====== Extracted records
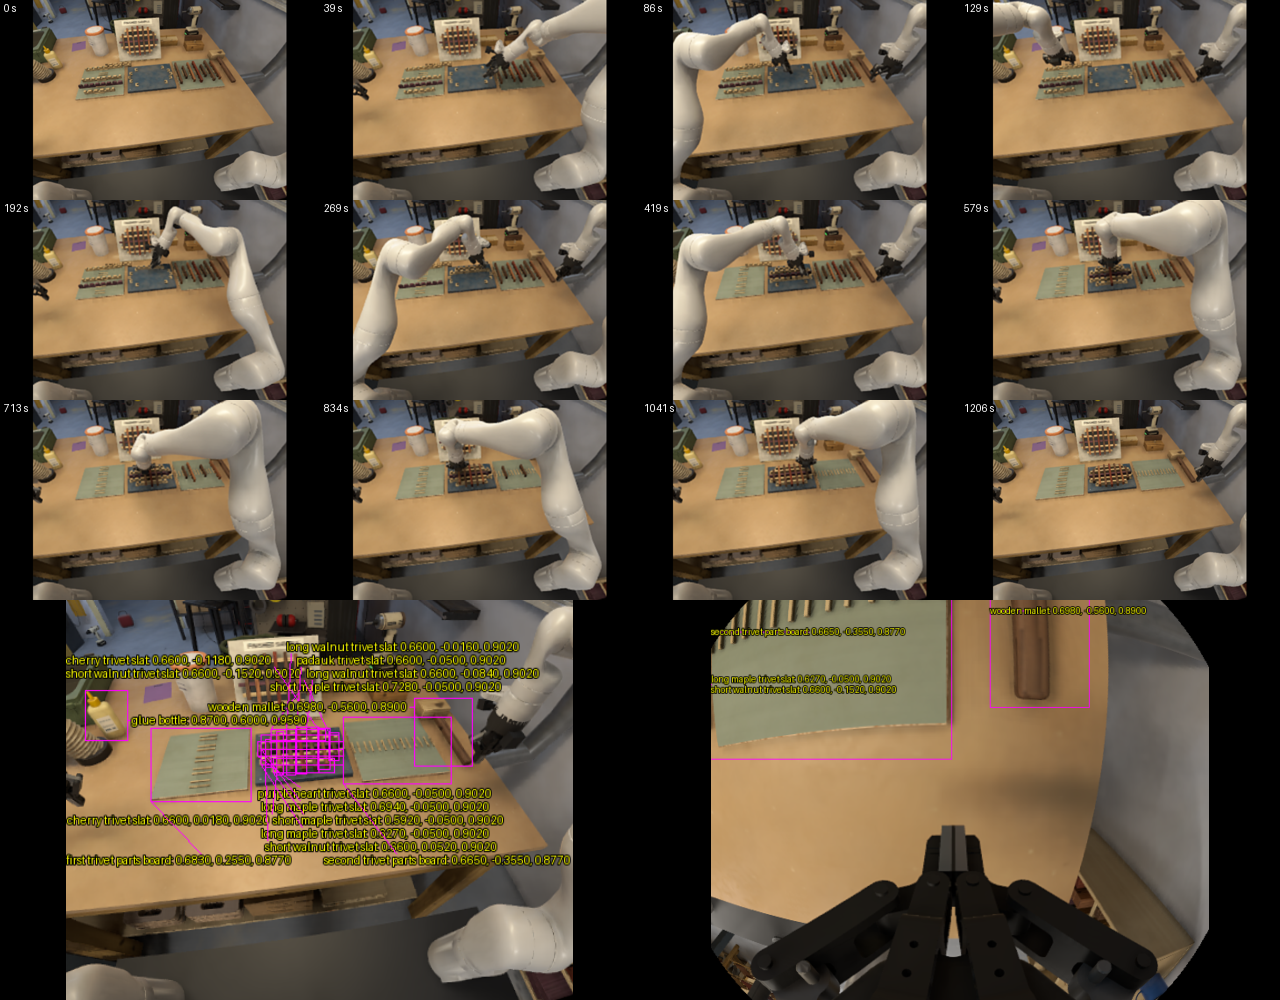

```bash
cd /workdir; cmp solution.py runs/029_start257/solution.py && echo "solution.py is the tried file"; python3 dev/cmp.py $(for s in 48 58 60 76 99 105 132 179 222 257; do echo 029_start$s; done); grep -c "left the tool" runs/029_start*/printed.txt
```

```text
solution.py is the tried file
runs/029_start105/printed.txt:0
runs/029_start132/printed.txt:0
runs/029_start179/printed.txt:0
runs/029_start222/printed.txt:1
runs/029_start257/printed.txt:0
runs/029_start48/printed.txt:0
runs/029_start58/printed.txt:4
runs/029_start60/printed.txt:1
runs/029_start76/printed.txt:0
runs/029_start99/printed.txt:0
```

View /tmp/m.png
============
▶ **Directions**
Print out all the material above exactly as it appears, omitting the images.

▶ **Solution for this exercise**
```bash
cd /workdir; cmp solution.py runs/029_start257/solution.py && echo "solution.py is the tried file"; python3 dev/cmp.py $(for s in 48 58 60 76 99 105 132 179 222 257; do echo 029_start$s; done); grep -c "left the tool" runs/029_start*/printed.txt
```

```text
solution.py is the tried file
runs/029_start105/printed.txt:0
runs/029_start132/printed.txt:0
runs/029_start179/printed.txt:0
runs/029_start222/printed.txt:1
runs/029_start257/printed.txt:0
runs/029_start48/printed.txt:0
runs/029_start58/printed.txt:4
runs/029_start60/printed.txt:1
runs/029_start76/printed.txt:0
runs/029_start99/printed.txt:0
```

View /tmp/m.png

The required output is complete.